Dilemas de uma princesa
Por Débora Figueiredo* – Graduada em Filosofia e mestranda em Psicologia
Era uma vez…
Uma princesa chamada Luana. Ela tinha dezesseis anos e adorava seu nome, que lembrava a lua, que lembrava a noite, que lembrava o brilho de sua pele escura e radiante. Ela tinha cabelos lindos e crespos, que ela gostava de enfeitar com uma ou várias flores. Era uma princesa guerreira. Toda noite, vestia-se com um macacão azul marinho de tecido leve e cortes largos, repleto de pontinhos brilhantes que pareciam estrelas. Ela passava na imensa biblioteca do castelo e escolhia cuidadosamente um livro, depois saía escondida de casa, já que o rei, seu pai, havia proibido que moças saíssem após o pôr do sol. Todos os dias, Luana visitava uma casa diferente, mas que tivesse necessariamente pelo menos uma criança. Ela sentava com essa criança, brincava um pouco, perguntava o que ela gostava de fazer, como eram os nomes dos melhores amigos dela e qual sua cor preferida. Luana ouvia as respostas encantada. Achava lindo o modo como as crianças eram espontâneas e cheias de imaginação. Depois de um tempinho, Luana pegava seu livro e contava uma linda história sobre amizades, brincadeiras e lendas antigas de seu povo. Depois disso, ela voltava para casa com o coração tão grande e feliz que parecia até que ia ficar maior que ela.
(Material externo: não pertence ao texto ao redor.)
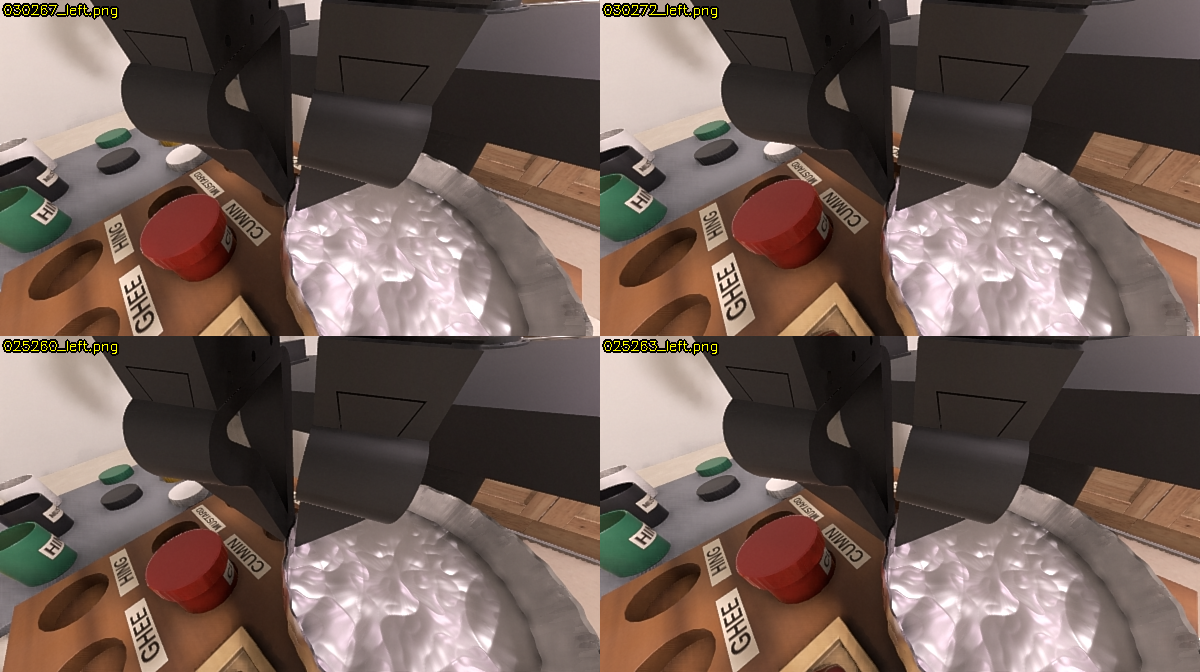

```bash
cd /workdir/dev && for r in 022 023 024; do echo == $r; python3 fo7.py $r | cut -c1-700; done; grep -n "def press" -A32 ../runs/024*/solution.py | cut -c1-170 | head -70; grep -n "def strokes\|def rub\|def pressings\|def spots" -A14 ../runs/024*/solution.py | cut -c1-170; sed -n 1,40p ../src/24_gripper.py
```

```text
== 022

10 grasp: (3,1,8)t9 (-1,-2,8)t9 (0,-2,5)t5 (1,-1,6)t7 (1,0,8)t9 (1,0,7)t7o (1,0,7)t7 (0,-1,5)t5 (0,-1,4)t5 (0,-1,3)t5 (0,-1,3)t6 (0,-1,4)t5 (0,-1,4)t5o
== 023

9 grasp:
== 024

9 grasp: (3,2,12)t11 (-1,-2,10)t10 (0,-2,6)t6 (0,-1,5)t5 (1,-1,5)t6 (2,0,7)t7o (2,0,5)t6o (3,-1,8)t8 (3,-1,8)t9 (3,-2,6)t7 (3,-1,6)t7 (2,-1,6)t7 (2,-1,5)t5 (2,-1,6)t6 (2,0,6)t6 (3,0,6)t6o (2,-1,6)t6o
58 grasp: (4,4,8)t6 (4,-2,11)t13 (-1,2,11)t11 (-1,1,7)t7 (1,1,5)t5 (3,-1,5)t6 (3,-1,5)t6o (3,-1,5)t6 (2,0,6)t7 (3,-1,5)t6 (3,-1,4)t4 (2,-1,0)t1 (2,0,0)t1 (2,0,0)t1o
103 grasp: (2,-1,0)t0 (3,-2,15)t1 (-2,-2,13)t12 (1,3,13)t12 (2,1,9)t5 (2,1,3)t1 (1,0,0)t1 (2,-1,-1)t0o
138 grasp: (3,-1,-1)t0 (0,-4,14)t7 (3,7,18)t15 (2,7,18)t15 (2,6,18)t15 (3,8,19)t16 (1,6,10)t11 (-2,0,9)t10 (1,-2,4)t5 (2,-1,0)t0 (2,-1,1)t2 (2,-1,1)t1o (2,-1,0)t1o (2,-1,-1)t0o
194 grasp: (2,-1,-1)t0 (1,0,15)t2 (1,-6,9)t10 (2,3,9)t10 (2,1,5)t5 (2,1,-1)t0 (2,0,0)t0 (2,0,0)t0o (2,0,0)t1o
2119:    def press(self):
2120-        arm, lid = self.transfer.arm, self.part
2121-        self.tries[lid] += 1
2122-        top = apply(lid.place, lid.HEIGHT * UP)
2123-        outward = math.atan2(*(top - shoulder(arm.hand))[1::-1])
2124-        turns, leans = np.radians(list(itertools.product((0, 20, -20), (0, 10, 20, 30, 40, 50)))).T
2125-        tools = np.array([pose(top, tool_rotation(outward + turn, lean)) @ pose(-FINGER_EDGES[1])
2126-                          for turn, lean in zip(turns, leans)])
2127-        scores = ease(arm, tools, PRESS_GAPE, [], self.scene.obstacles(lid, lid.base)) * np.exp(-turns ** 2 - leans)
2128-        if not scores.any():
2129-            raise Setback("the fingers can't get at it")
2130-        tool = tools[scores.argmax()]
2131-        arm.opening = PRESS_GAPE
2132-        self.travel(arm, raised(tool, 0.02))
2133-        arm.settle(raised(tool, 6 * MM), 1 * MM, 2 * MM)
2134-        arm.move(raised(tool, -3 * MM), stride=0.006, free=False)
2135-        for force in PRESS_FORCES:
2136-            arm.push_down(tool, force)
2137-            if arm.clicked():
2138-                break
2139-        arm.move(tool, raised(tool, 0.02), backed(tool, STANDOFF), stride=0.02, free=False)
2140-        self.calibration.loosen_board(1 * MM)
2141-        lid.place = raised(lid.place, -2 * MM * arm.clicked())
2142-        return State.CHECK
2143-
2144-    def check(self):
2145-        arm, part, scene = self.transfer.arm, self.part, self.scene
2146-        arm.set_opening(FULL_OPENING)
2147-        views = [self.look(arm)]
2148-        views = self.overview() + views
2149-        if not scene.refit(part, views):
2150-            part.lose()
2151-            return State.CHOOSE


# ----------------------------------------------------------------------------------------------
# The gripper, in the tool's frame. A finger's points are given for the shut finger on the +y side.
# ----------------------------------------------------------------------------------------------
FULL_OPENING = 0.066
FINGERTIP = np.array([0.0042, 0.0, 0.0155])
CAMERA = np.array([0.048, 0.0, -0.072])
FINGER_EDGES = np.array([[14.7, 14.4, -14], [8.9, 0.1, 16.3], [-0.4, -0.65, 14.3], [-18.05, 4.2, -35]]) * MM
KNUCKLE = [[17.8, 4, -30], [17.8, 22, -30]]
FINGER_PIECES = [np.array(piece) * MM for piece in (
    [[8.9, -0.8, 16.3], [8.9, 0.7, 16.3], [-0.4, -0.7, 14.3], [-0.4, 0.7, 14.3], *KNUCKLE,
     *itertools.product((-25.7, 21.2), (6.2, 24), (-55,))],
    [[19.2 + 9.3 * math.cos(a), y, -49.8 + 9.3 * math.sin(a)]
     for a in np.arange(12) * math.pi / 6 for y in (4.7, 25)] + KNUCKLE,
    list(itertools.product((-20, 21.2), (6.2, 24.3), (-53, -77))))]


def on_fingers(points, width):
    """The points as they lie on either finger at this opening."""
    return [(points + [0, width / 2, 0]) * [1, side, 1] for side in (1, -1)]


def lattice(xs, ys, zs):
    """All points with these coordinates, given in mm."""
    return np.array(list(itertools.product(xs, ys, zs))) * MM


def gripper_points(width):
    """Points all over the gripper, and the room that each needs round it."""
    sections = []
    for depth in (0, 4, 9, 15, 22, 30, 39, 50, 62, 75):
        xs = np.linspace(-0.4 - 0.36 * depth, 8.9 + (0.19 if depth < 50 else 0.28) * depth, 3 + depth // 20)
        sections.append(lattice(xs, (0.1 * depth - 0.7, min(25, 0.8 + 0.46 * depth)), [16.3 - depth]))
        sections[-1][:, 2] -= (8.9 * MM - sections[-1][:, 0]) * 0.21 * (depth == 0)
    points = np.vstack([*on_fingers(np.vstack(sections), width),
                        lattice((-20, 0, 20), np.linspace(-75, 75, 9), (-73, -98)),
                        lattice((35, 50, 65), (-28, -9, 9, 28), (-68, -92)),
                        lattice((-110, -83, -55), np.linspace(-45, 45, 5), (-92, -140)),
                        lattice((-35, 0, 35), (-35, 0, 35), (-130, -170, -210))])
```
Luana tinha vários sonhos. Que meninos e meninas pudessem brincar do que eles quisessem; que eles pudessem escolher suas cores preferidas; que pudessem correr até cansar; gritar para avisar sua melhor amiga que ela está prestes a ser pega no pega-pega; pudessem suar e se sujar sem medo de serem repreendidos pelos pais. Luana sabia que em algum lugar no mundo havia princesas que não podiam fazer nada disso e sentia muito por elas. E foi assim que ela descobriu: ela estava passeando por um bosque de baobás quando viu uma senhora com sua netinha. Uma linda menina que gostava de correr e pisar na lama. Assim que a pequena garotinha fez isso pela primeira vez, sua vó olhou para ela e fez um sinal para que ela fosse a seu encontro. Quando a menina chegou, ela disse: – Bela, não faça isso nunca mais. Lembre-se que princesas não fazem esse tipo de coisa. Luana ouviu aquilo e ficou intrigada! Como assim não fazem? Correu imediatamente para casa ainda um pouco atordoada e foi direto para a biblioteca. Achou um grande livro dourado que contava várias histórias de princesas que, de fato, não podiam brincar, correr e se sujar. Ela ficou um tanto triste porque quando aquela vó estava falando de princesas, se referiu apenas àquelas princesas que seguiam uma vida rigorosamente comportada. Ué, mas e eu? Pensou a Luana. Será que eu não sou uma princesa de verdade? Passou alguns dias tão triste e chorando tanto que até esqueceu de sair para contar histórias, as luzes do seu macacão azul foram apagando aos poucos. Foi quando ela teve uma ideia.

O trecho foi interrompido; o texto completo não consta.